The purpose of a civil claim is to seek recognition for survivors in the form of ‘damages’ or compensation for abuse suffered by them. This compensation attempts to put survivors in the financial position they would be had the abuse not occurred. Survivors have a right to pursue a civil claim, and the majority of successful claimants welcome the damages they receive. However, some survivors can be reluctant to pursue a claim, for a host of reasons including:
- Fear of adverse consequences
- That they will not be believed
- That the abuse happened too long ago
- That any compensation awarded would be “dirty money”

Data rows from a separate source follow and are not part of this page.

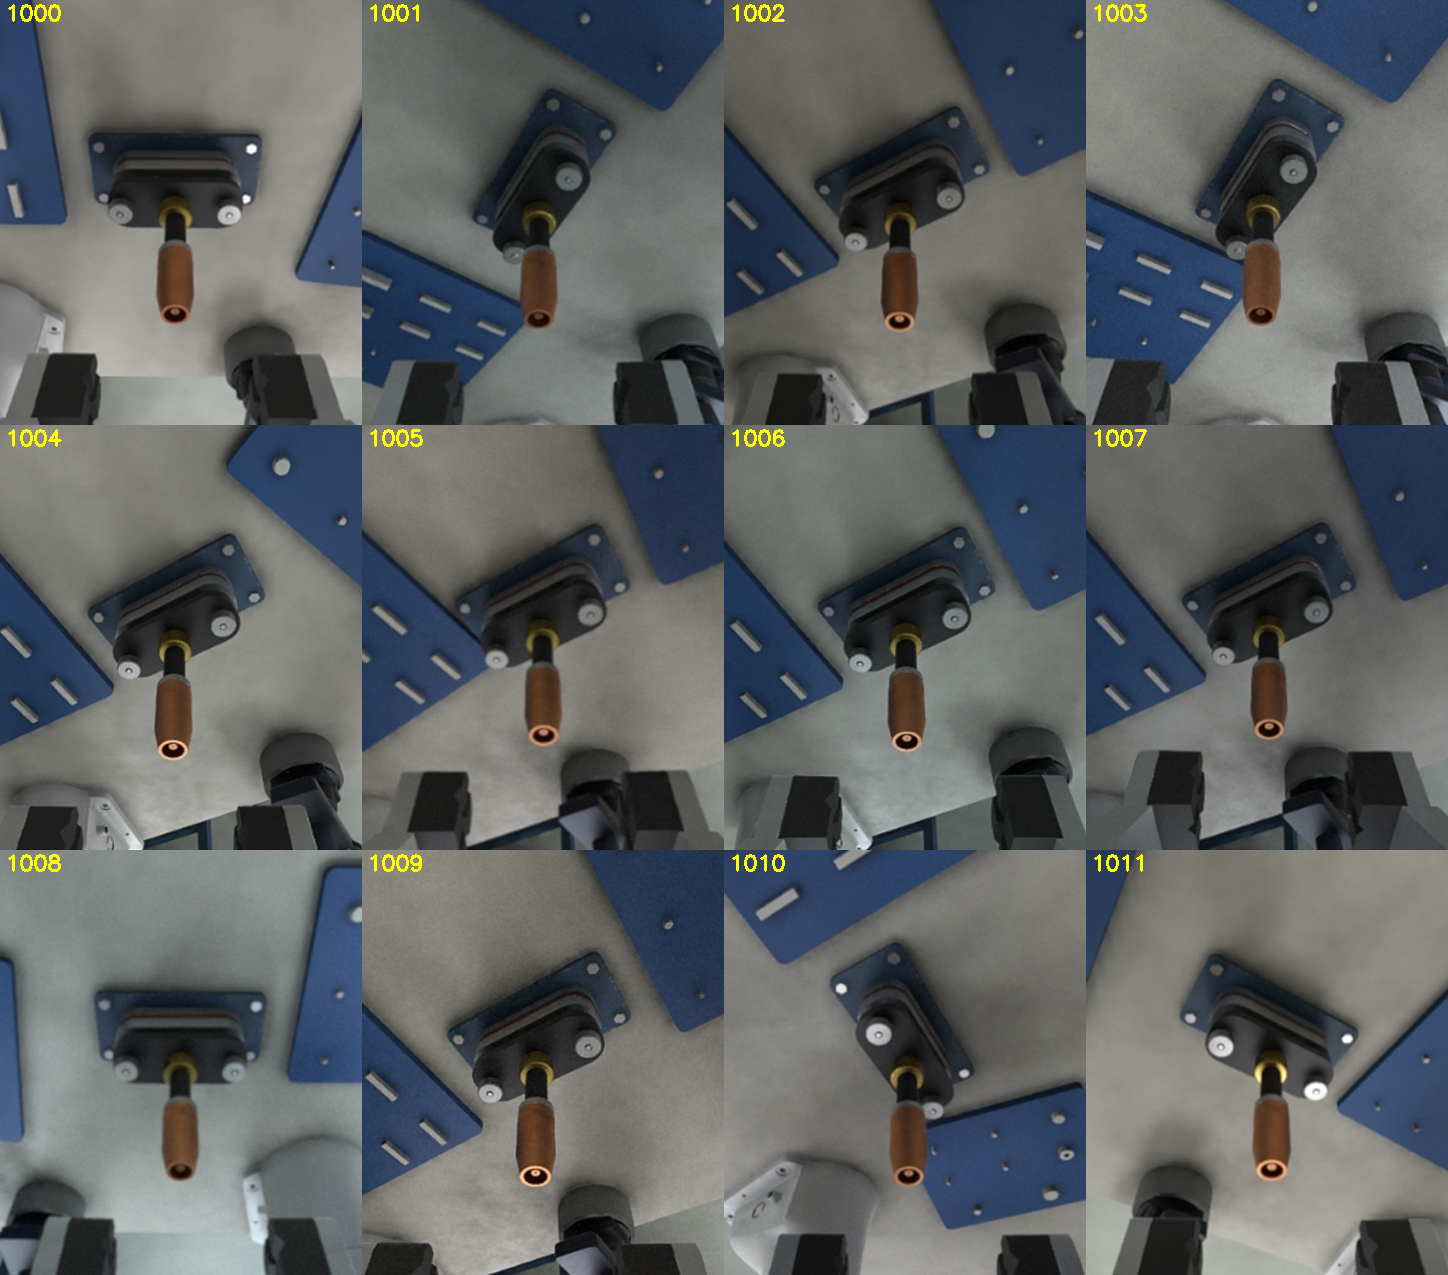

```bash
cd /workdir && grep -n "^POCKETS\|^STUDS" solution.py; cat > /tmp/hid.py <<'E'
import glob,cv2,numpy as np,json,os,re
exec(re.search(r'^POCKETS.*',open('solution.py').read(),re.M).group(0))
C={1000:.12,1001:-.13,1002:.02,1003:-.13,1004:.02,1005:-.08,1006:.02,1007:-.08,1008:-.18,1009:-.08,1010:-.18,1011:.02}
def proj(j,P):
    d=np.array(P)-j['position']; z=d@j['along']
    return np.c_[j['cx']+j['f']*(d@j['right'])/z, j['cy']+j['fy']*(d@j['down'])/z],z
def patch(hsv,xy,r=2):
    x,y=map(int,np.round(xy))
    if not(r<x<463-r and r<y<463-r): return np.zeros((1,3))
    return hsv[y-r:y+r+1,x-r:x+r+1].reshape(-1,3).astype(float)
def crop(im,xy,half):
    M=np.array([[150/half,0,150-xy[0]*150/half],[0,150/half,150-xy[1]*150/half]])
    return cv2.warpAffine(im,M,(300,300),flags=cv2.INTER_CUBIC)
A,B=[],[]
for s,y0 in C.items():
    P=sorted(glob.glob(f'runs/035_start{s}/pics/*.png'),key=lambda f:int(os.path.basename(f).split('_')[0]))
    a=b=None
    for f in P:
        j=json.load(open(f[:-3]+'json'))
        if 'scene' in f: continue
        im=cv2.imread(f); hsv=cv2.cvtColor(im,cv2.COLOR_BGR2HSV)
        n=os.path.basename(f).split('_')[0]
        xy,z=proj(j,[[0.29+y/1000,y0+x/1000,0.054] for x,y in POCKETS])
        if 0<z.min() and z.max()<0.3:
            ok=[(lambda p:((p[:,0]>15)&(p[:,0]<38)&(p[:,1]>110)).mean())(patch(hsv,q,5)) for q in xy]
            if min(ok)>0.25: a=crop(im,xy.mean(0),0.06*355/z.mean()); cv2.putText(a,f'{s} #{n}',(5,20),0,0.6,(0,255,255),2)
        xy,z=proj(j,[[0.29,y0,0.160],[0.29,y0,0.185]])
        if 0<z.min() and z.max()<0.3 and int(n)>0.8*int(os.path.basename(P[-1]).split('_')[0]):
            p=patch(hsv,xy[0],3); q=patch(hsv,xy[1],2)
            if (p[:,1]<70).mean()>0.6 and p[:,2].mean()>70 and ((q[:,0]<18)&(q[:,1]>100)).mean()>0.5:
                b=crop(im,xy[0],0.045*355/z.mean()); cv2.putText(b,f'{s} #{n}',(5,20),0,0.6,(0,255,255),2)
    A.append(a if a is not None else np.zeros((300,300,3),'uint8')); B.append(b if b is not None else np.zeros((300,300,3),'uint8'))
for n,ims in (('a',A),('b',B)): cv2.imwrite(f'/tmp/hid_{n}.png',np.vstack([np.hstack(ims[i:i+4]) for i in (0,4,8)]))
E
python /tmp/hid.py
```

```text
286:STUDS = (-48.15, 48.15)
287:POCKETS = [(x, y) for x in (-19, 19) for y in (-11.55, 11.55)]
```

- That their identify and privacy will be exposed
- They do not need the money
Nevertheless, survivors should be encouraged to come forward for a whole range of reasons, five of which are detailed below:
Civil Claims can be a Step in Recovery for Survivors
Many survivors have said that they felt pursuing a civil claim was a key step in their recovery. Civil claims are led by the survivor: they can choose when to begin the process and can end the claim at any point if they feel they cannot go through with it. Civil claims help survivors feel that they finally have power over their abuser, or the organisations which facilitated their abusers like churches, children’s homes, or schools. Many survivors also feel that civil claims have helped them to regain control over their lives: they have chosen to pursue the claim and, if successful, they can use their damages to help to improve their lives. Civil claims can help claimants turn from ‘victims’ of abuse to ‘survivors’.
Civil Claims help to gain Justice for Survivors
Survivors can seek justice in the criminal courts which, if successful, result in their abuser being convicted. Survivors can also seek justice in the civil courts by way of a compensation claim. Many survivors pursue compensation claims after successful criminal trials, as they feel that they are owed justice in both the criminal courts and the civil courts. Successful criminal and civil claims help to prove that the abuse has been acknowledged and recognised twice: in both courts in England.
Civil Claims can include Apologies
As part of a civil claim, survivors can ask for an apology for the abuse they suffered. Apologies are often given by representatives of organisations where the defendant worked, such as a churches or children’s homes. Many survivors request an apology as part of their damages because they wish to feel that those accountable truly regret what happened to them. This helps survivors to feel that these organisations will attempt to prevent something similar from happening again in the future. Apologies can help survivors to feel a sense of closure and again can aid in recovery.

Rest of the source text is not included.